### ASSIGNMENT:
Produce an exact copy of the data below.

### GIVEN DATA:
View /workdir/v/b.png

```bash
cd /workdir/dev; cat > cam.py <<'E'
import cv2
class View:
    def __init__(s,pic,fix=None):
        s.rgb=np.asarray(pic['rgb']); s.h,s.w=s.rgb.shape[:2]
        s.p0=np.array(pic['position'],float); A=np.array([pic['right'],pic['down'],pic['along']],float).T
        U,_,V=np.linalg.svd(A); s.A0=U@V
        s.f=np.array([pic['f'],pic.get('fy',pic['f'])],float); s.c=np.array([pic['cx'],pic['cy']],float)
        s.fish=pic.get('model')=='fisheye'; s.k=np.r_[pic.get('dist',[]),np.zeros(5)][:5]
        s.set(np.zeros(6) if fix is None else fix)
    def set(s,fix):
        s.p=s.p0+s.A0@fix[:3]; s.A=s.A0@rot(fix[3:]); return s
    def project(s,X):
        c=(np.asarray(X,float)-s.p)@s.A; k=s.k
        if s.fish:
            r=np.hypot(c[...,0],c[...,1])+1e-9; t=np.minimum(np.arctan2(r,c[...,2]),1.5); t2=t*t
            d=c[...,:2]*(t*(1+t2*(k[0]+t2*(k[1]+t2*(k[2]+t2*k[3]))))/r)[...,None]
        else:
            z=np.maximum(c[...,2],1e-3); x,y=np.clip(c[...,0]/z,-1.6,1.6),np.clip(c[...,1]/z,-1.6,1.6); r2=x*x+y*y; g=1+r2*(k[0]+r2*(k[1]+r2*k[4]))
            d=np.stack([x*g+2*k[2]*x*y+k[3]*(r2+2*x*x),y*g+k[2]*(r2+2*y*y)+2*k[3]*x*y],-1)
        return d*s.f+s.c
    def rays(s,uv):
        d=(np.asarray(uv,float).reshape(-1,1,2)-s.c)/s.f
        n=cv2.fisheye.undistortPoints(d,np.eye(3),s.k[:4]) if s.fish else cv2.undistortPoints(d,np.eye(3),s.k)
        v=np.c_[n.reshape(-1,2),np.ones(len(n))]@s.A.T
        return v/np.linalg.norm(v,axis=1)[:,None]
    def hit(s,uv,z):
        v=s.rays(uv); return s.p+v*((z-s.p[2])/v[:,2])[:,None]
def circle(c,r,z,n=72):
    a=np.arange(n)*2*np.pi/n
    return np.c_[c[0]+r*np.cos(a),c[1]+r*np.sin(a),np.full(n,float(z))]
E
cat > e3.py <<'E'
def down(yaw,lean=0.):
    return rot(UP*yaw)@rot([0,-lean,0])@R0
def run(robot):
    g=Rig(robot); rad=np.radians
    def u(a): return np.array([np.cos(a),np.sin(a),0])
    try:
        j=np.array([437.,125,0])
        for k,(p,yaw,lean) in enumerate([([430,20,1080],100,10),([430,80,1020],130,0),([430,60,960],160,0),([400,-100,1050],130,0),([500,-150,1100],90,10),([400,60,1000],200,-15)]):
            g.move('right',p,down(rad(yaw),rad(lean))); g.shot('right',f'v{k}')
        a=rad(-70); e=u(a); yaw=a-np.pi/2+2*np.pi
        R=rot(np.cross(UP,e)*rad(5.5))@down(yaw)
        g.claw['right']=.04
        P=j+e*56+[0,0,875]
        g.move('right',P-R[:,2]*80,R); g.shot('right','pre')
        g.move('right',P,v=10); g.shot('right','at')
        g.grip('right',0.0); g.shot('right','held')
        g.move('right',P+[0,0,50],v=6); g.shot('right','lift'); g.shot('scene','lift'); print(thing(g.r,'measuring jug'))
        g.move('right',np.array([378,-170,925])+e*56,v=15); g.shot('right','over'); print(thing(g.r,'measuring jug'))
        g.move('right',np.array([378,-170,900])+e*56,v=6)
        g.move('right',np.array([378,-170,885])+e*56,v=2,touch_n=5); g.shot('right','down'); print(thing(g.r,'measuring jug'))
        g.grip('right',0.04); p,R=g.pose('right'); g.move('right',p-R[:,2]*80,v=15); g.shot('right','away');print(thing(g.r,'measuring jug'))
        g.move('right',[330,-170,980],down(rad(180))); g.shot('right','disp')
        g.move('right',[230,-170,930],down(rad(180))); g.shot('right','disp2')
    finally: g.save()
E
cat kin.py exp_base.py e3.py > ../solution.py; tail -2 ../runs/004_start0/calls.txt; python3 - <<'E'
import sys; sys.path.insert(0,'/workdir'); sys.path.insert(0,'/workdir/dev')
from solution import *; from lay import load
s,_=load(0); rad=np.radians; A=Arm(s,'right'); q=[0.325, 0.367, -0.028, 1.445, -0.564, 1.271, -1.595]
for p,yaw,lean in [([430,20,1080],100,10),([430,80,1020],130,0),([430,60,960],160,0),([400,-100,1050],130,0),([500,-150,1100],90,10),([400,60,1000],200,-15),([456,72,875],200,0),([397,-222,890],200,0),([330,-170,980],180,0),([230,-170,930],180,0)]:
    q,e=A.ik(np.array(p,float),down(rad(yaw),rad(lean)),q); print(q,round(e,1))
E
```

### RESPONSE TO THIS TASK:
View /workdir/v/b.png

```bash
cd /workdir/dev; cat > cam.py <<'E'
import cv2
class View:
    def __init__(s,pic,fix=None):
        s.rgb=np.asarray(pic['rgb']); s.h,s.w=s.rgb.shape[:2]
        s.p0=np.array(pic['position'],float); A=np.array([pic['right'],pic['down'],pic['along']],float).T
        U,_,V=np.linalg.svd(A); s.A0=U@V
        s.f=np.array([pic['f'],pic.get('fy',pic['f'])],float); s.c=np.array([pic['cx'],pic['cy']],float)
        s.fish=pic.get('model')=='fisheye'; s.k=np.r_[pic.get('dist',[]),np.zeros(5)][:5]
        s.set(np.zeros(6) if fix is None else fix)
    def set(s,fix):
        s.p=s.p0+s.A0@fix[:3]; s.A=s.A0@rot(fix[3:]); return s
    def project(s,X):
        c=(np.asarray(X,float)-s.p)@s.A; k=s.k
        if s.fish:
            r=np.hypot(c[...,0],c[...,1])+1e-9; t=np.minimum(np.arctan2(r,c[...,2]),1.5); t2=t*t
            d=c[...,:2]*(t*(1+t2*(k[0]+t2*(k[1]+t2*(k[2]+t2*k[3]))))/r)[...,None]
        else:
            z=np.maximum(c[...,2],1e-3); x,y=np.clip(c[...,0]/z,-1.6,1.6),np.clip(c[...,1]/z,-1.6,1.6); r2=x*x+y*y; g=1+r2*(k[0]+r2*(k[1]+r2*k[4]))
            d=np.stack([x*g+2*k[2]*x*y+k[3]*(r2+2*x*x),y*g+k[2]*(r2+2*y*y)+2*k[3]*x*y],-1)
        return d*s.f+s.c
    def rays(s,uv):
        d=(np.asarray(uv,float).reshape(-1,1,2)-s.c)/s.f
        n=cv2.fisheye.undistortPoints(d,np.eye(3),s.k[:4]) if s.fish else cv2.undistortPoints(d,np.eye(3),s.k)
        v=np.c_[n.reshape(-1,2),np.ones(len(n))]@s.A.T
        return v/np.linalg.norm(v,axis=1)[:,None]
    def hit(s,uv,z):
        v=s.rays(uv); return s.p+v*((z-s.p[2])/v[:,2])[:,None]
def circle(c,r,z,n=72):
    a=np.arange(n)*2*np.pi/n
    return np.c_[c[0]+r*np.cos(a),c[1]+r*np.sin(a),np.full(n,float(z))]
E
cat > e3.py <<'E'
def down(yaw,lean=0.):
    return rot(UP*yaw)@rot([0,-lean,0])@R0
def run(robot):
    g=Rig(robot); rad=np.radians
    def u(a): return np.array([np.cos(a),np.sin(a),0])
    try:
        j=np.array([437.,125,0])
        for k,(p,yaw,lean) in enumerate([([430,20,1080],100,10),([430,80,1020],130,0),([430,60,960],160,0),([400,-100,1050],130,0),([500,-150,1100],90,10),([400,60,1000],200,-15)]):
            g.move('right',p,down(rad(yaw),rad(lean))); g.shot('right',f'v{k}')
        a=rad(-70); e=u(a); yaw=a-np.pi/2+2*np.pi
        R=rot(np.cross(UP,e)*rad(5.5))@down(yaw)
        g.claw['right']=.04
        P=j+e*56+[0,0,875]
        g.move('right',P-R[:,2]*80,R); g.shot('right','pre')
        g.move('right',P,v=10); g.shot('right','at')
        g.grip('right',0.0); g.shot('right','held')
        g.move('right',P+[0,0,50],v=6); g.shot('right','lift'); g.shot('scene','lift'); print(thing(g.r,'measuring jug'))
        g.move('right',np.array([378,-170,925])+e*56,v=15); g.shot('right','over'); print(thing(g.r,'measuring jug'))
        g.move('right',np.array([378,-170,900])+e*56,v=6)
        g.move('right',np.array([378,-170,885])+e*56,v=2,touch_n=5); g.shot('right','down'); print(thing(g.r,'measuring jug'))
        g.grip('right',0.04); p,R=g.pose('right'); g.move('right',p-R[:,2]*80,v=15); g.shot('right','away');print(thing(g.r,'measuring jug'))
        g.move('right',[330,-170,980],down(rad(180))); g.shot('right','disp')
        g.move('right',[230,-170,930],down(rad(180))); g.shot('right','disp2')
    finally: g.save()
E
cat kin.py exp_base.py e3.py > ../solution.py; tail -2 ../runs/004_start0/calls.txt; python3 - <<'E'
import sys; sys.path.insert(0,'/workdir'); sys.path.insert(0,'/workdir/dev')
from solution import *; from lay import load
s,_=load(0); rad=np.radians; A=Arm(s,'right'); q=[0.325, 0.367, -0.028, 1.445, -0.564, 1.271, -1.595]
for p,yaw,lean in [([430,20,1080],100,10),([430,80,1020],130,0),([430,60,960],160,0),([400,-100,1050],130,0),([500,-150,1100],90,10),([400,60,1000],200,-15),([456,72,875],200,0),([397,-222,890],200,0),([330,-170,980],180,0),([230,-170,930],180,0)]:
    q,e=A.ik(np.array(p,float),down(rad(yaw),rad(lean)),q); print(q,round(e,1))
E
```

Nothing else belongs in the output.